United States v. Epps

CourtDistrict Court, District of Columbia
DecidedMarch 22, 2011
DocketCriminal No. 1999-0175
StatusPublished

This text of United States v. Epps (United States v. Epps) is published on Counsel Stack Legal Research, covering District Court, District of Columbia primary law. Counsel Stack provides free access to over 12 million legal documents including statutes, case law, regulations, and constitutions.

Bluebook
United States v. Epps, (D.D.C. 2011).

Opinion

UNITED STATES DISTRICT COURT FOR THE DISTRICT OF COLUMBIA

__________________________________________ ) UNITED STATES OF AMERICA ) ) v. ) Criminal No. 99-0175 (PLF) ) RICARDO EUGENE EPPS, ) ) Defendant. ) __________________________________________)

AMENDED OPINION AND ORDER

This matter is before the Court on defendant Ricardo Eugene Epps’s motions to

reduce his sentence pursuant to 18 U.S.C. § 3582(c)(2) and for an immediate hearing on this

issue. The government opposes the defendant’s motion to reduce his sentence. Upon

consideration of the motions, the applicable law, and the entire record herein, the Court will deny

both motions.1

1 The relevant papers reviewed by the Court in connection with this matter include: Defendant’s Motion to Reduce Sentence (Dkt. No. 62) (“Mot.”); Mot., Ex. 1: Plea Agreement (“Plea Agreement”); Defendant’s Motion for an Immediate Hearing on his Motion to Reduce Sentence (Dkt. No. 69) (“Mot. for Hrg.”); Government’s Opposition to Defendant’s Motion to Reduce Sentence (Dkt. No. 64) (“Opp.”); Defendant’s Reply to Government’s Opposition (Dkt. No. 65) (“Reply”); Supplement to Defendant’s Reply to Government’s Opposition (Dkt. No. 66) (“Supp.”); Second Supplement to Defendant’s Reply to Government Opposition (Dkt. No. 68) (“Supp. II”); the Presentence Investigation Report (“PSR”); the transcript of Defendant’s Plea Proceedings, dated August 6, 1999 (Dkt. No. 49) (“Plea Tr.”); the transcript of Defendant’s Sentencing Proceeding, dated October 29, 1999 (Dkt. No. 42) (“Sentencing Tr.”); the Judgment and Commitment, dated November 5, 1999 (Dkt. No. 32) (“J & C”). I. BACKGROUND

On August 6, 1999, the defendant pleaded guilty to conspiracy to distribute and to

possess with the intent to distribute cocaine base (“crack cocaine”), in violation of 21 U.S.C.

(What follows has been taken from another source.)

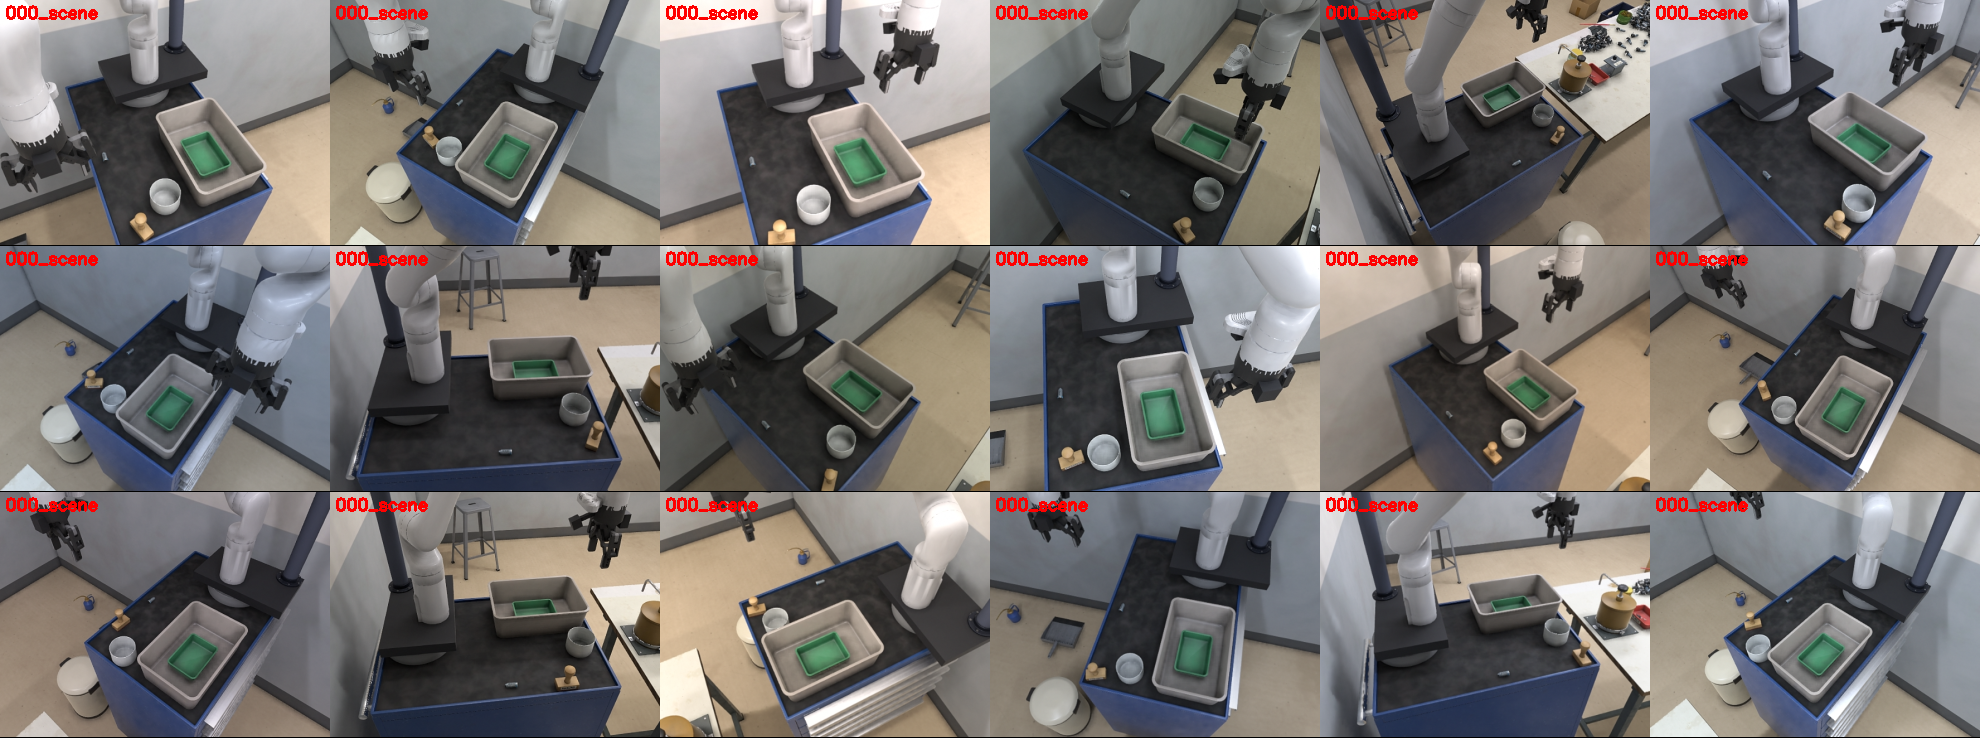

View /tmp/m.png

§§ 846, 841(a)(1) and 841(b)(1)(A)(iii). Pursuant to a plea agreement entered under Rule

11(e)(1)(C) of the Federal Rules of Criminal Procedure -- now Rule 11(c)(1)(C) -- the defendant

acknowledged responsibility for more than 1.5 kilograms of crack cocaine and accepted a

sentence of 188 months in prison. See Plea Agreement ¶¶ 2-3. Had the defendant not accepted

this negotiated sentence, the amount of crack cocaine in question would have placed him at

Offense Level 38 under the then-mandatory 1998 United States Sentencing Guidelines

(“U.S.S.G.”). See U.S.S.G. (1998), § 2D1.1. With a three-level downward adjustment for

acceptance of responsibility under U.S.S.G. § 3E1.1, the defendant would have been at Offense

Level 35 and in Criminal History Category III.2 In the absence of the sentence agreed upon in the

plea agreement, his guidelines sentencing range therefore would have been 210 to 262 months.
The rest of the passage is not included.